Een Romeinse ervaring
De sfeer van Rome en Matteo’s handel en wandel door de stad worden door Kromhout warm en invoelbaar beschreven. Als lezer waan je je vanaf de eerste pagina’s in de stad, in het drukke gezin, naast Matteo. Een krantenkiosk met kapot rolluik, een signora vergroeid in de portiersloge van het appartement, de keuken als centraal punt van de woning, de oude volkswijk Trastevere, vele fonteinen, eethuisjes, eindeloos samenzijn aan het strand: je hoeft er de stad niet voor te (her)kennen om lekker loom mee te wandelen langs het Colosseum, het Forum Romanum, de Trevifontein, de ‘leugendetector’ Bocca della Verità.

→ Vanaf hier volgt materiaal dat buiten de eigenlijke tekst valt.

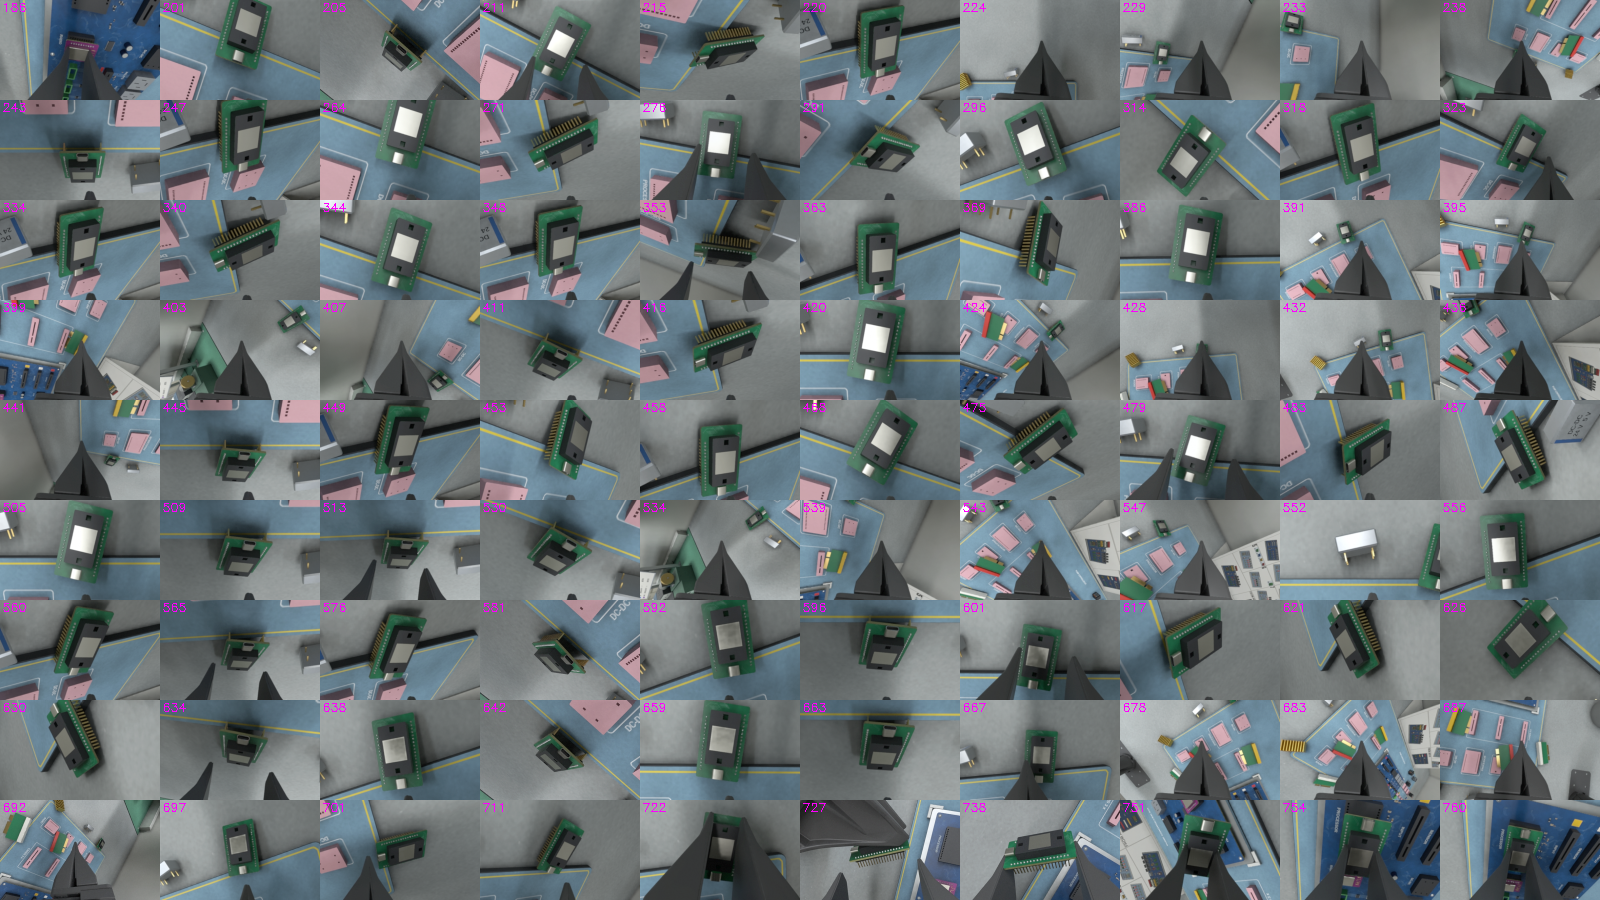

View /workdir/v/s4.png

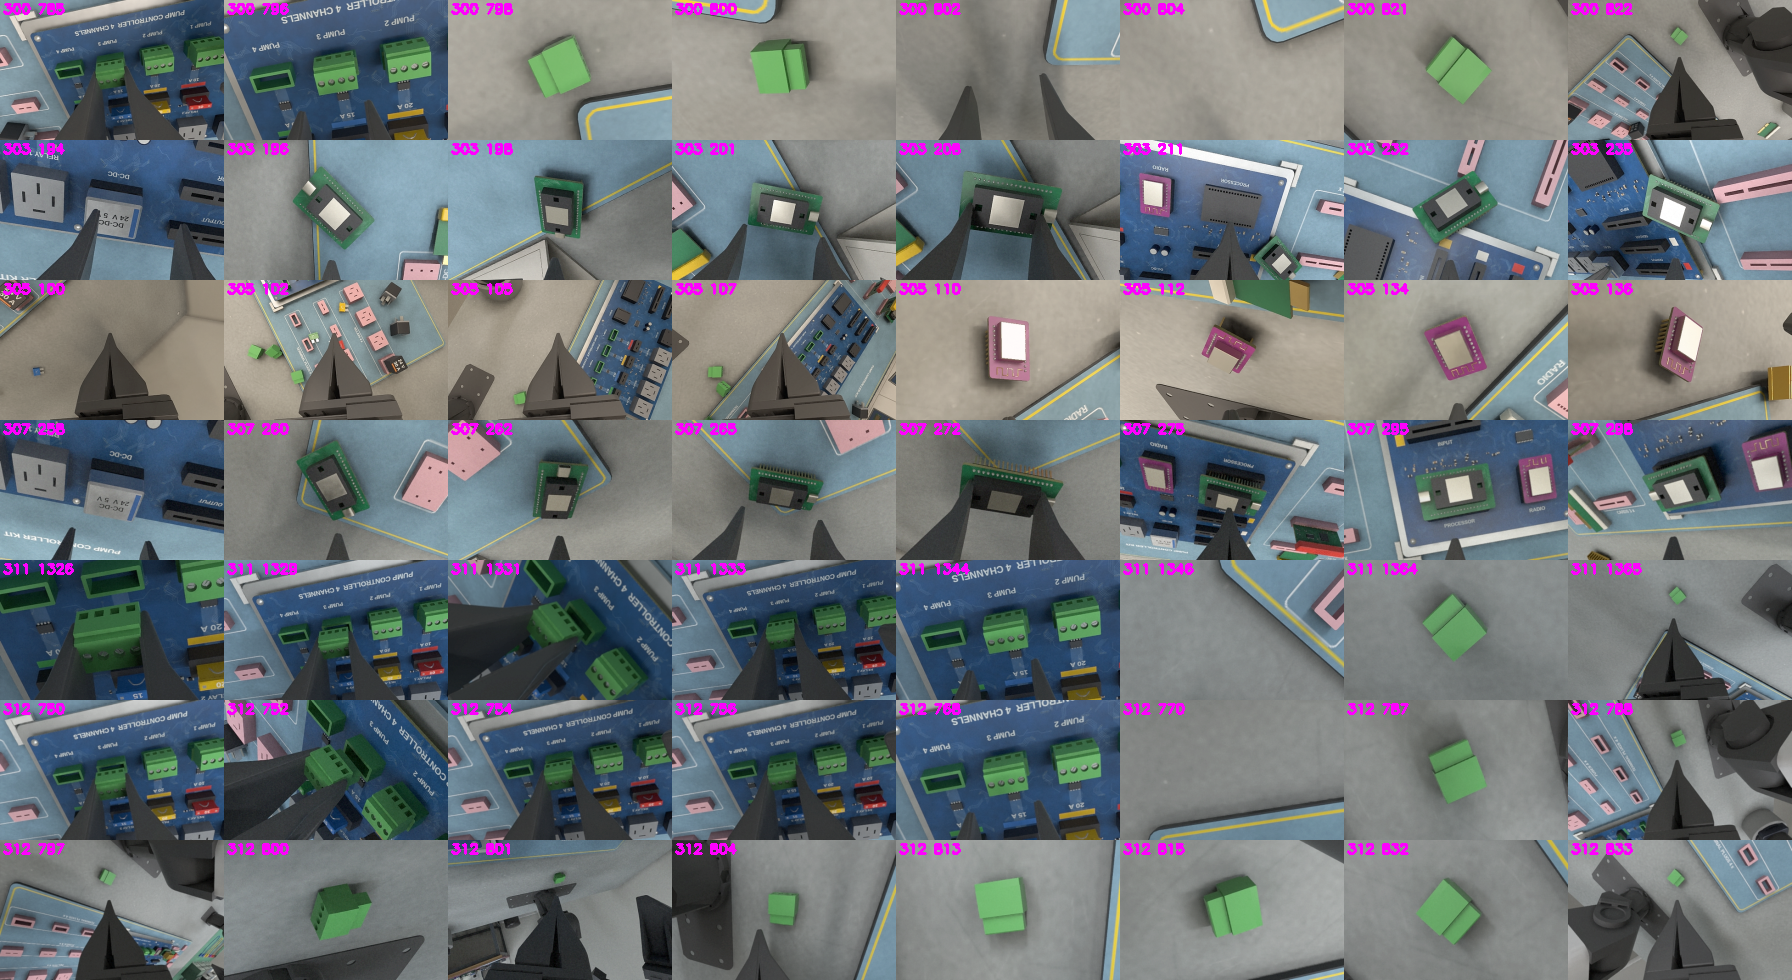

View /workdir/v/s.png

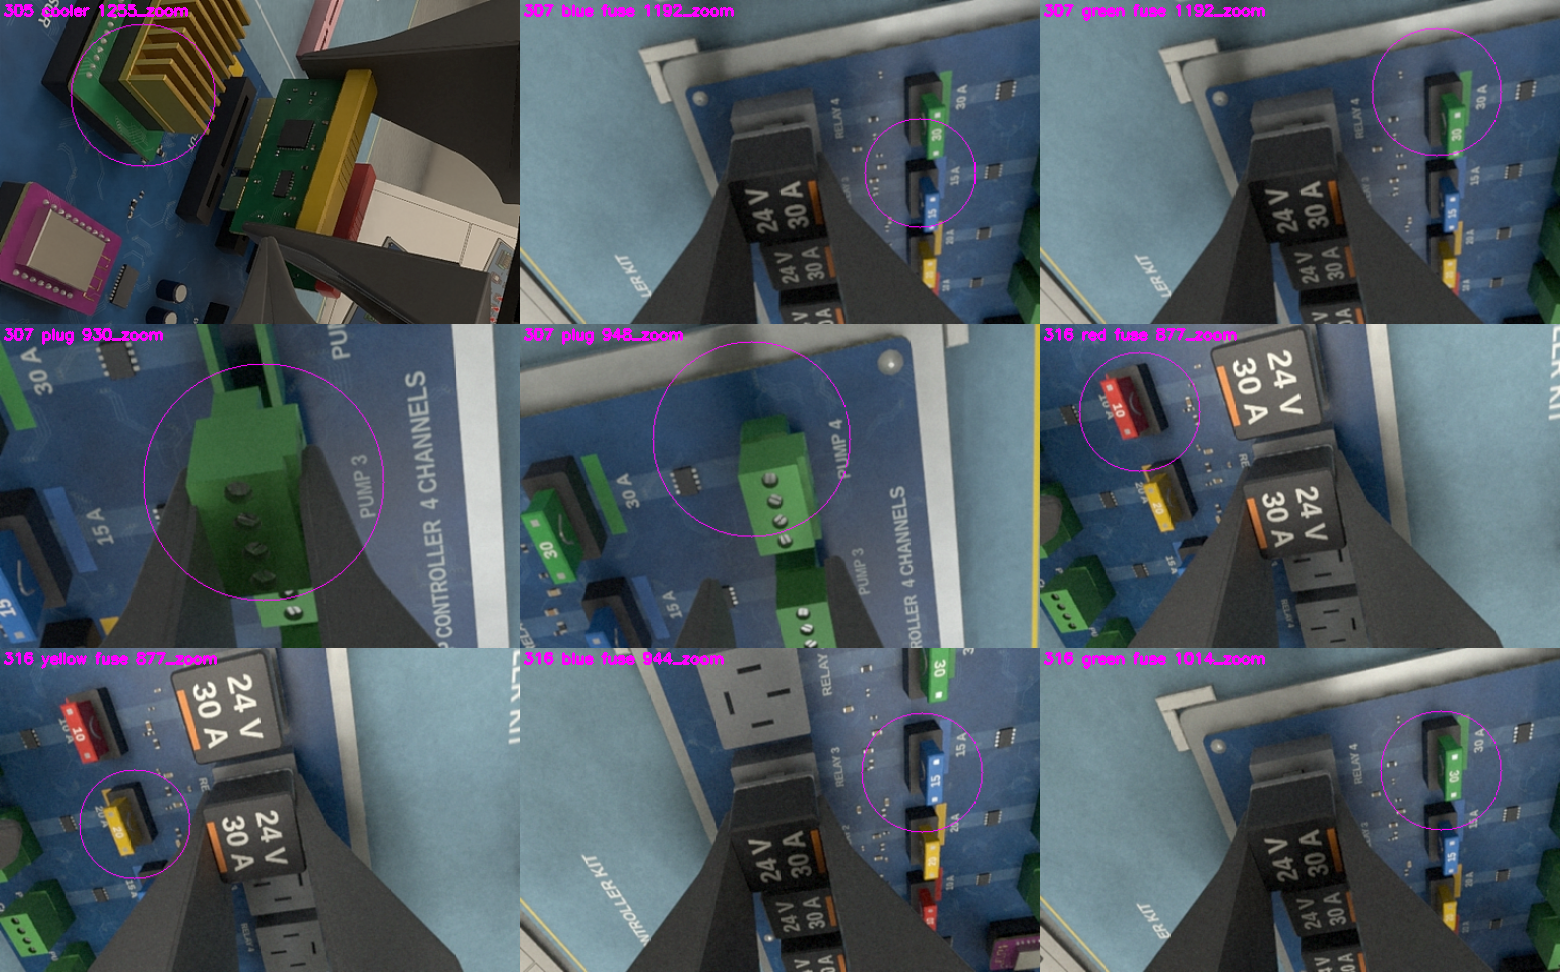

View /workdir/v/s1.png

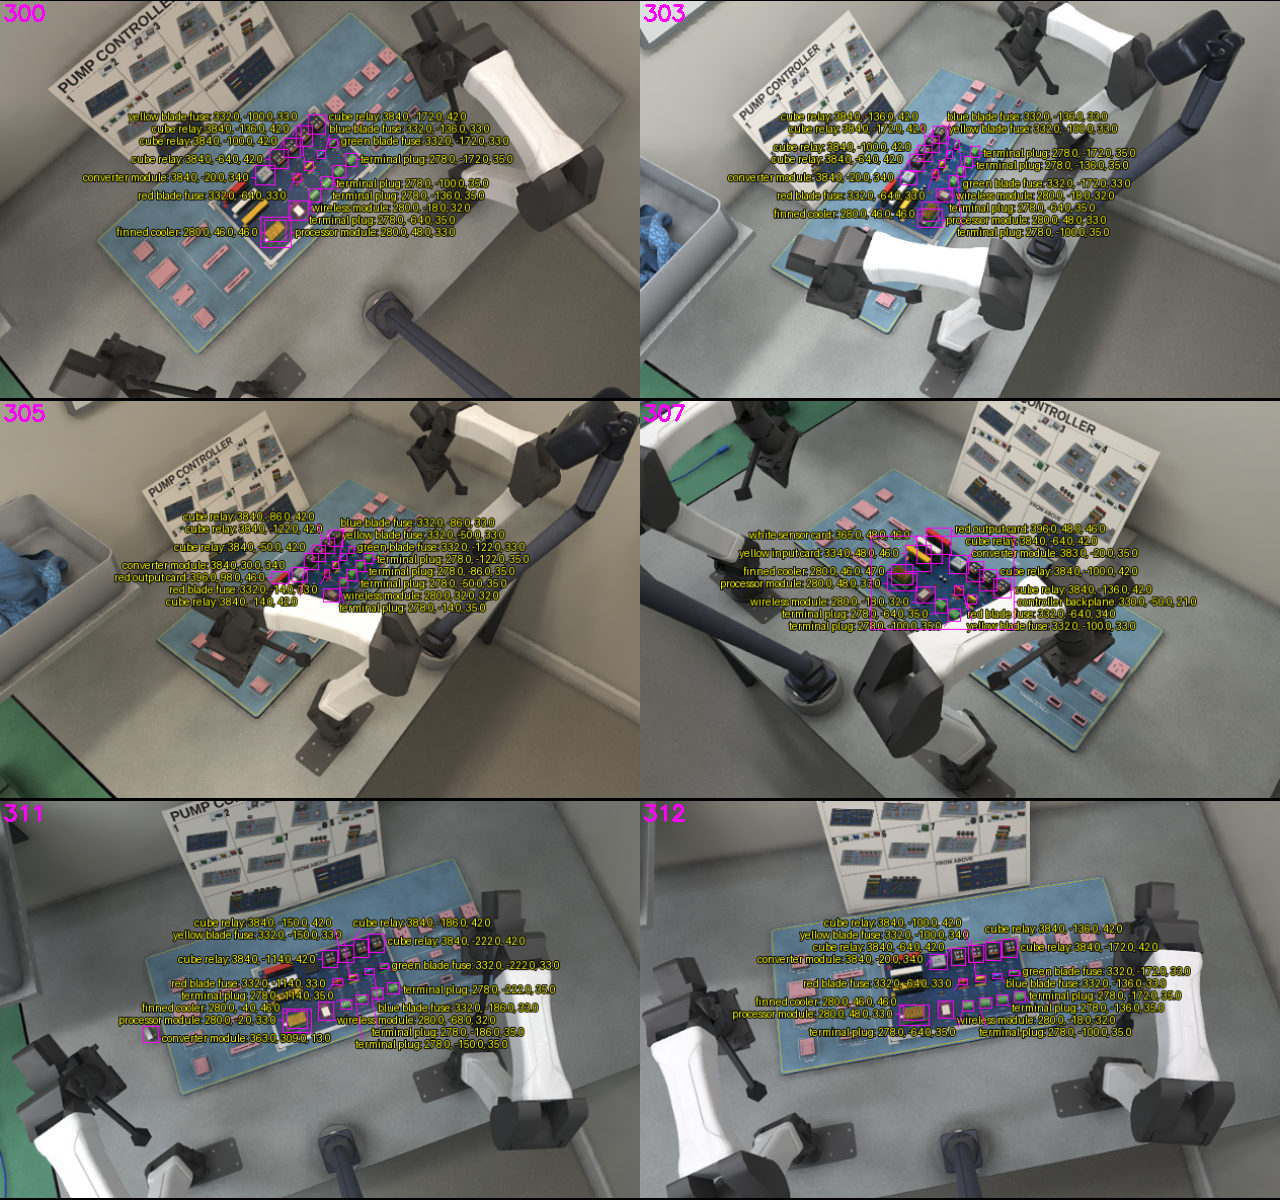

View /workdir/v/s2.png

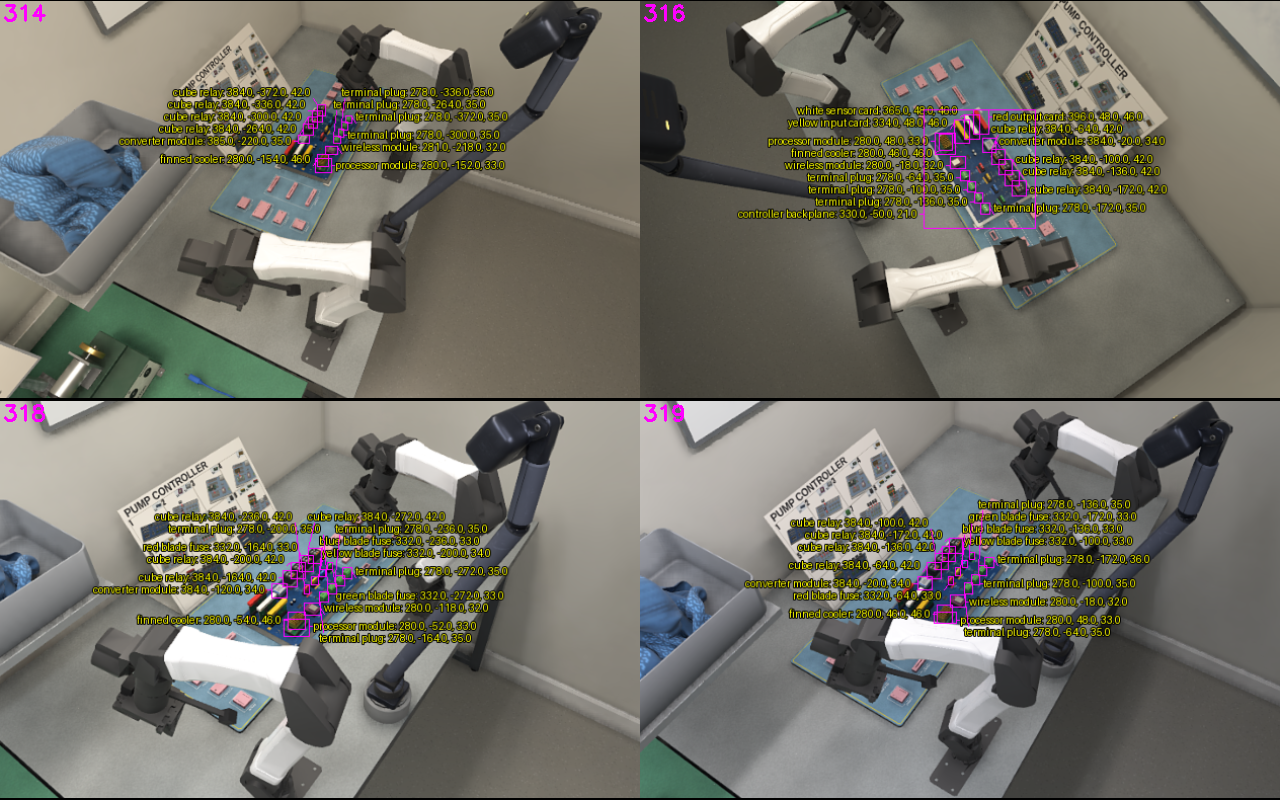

Het is 1948, de tijd waarin latere grote regisseurs als Fellini en Visconti hun enthousiaste, creatieve plannen beramen en bespreken en Matteo is daar deelgenoot van. In het kunstenaarscafé Caffe della Passe komen schrijvers, acteurs en regisseurs samen om te drinken en te discussiëren. We krijgen een interessant kijkje achter de schermen in de filmstad Cinecittà, ten zuidoosten van Rome, en in de werkwijze van regisseurs, die ‘schilders’ maar ook ‘dictators’ worden genoemd. ‘Wij gaan samen meesterwerken maken,’ schateren de bevlogen jonge kunstenaars boven goed gevulde glazen. Het is voor de lezer boeiend en interessant met de blik van nu bij hen aan tafel te zitten en mee te luisteren naar hun idealen en ideeën. ‘Wat je in je jeugd meemaakt, laat je nooit meer los’, is Fellini’s overtuiging en hij vertelt over een bizarre absurdistische jeugdervaring toen hij zeven jaar oud was. ‘De realiteit verpakt in een grotesk verhaal.’ Groots en meeslepend zal het worden en zeker ook maatschappijkritisch.
Zoveel meningen
Maatschappelijk geëngageerd is ook Matteo. Dat kan ook bijna niet anders in woelig naoorlogs Italië en gezien zijn politiek zeer betrokken ouders en grootouders. Er is in huize Verga een permanente strijd tussen opa en oma over de juiste politieke keuze: communistisch of christendemocratisch. Matteo’s moeder is van de genuanceerde socialistische middenweg en geeft hem mee dat hij altijd op de hoogte moet blijven van de meningen om hem heen. Matteo staat daar zeker open voor en vormt daarnaast zijn eigen mening. De armoede van de vele verloren kinderen in de stad raakt hem en liever nog dan te gaan voor zijn eigen succes als acteur, is het zijn droom deze kinderen gelukkig te maken met zijn marionetten- en poppenspel.
Liefdevolle vriendschap
Matteo is en heeft een sterk karakter. Dat blijkt overtuigend uit de ontwikkeling van zijn vriendschap met Davide. Hij is sinds kort met zijn moeder, een oorlogsweduwe, in Rome komen wonen en zich heeft zich aangesloten bij de vriendengroep van Matteo. De jongens trekken veel samen op, houden van elkaar, worden blij van en in elkaars gezelschap, zijn graag samen. Op een prachtig integere en innemende manier wordt hun vriendschap beschreven. Davide is al snel verliefd op Matteo, Matteo is verliefd op hun vriendschap. Er is intimiteit, warmte, openheid, ruimte voor elkaar. Dat Matteo Davide niet de volledige liefde kan geven, noopt Davide tot een keuze die voor beiden pijnlijk en verdrietig is, maar wat blijft is een vriendschap zoals je zou willen dat die vaker beschreven wordt.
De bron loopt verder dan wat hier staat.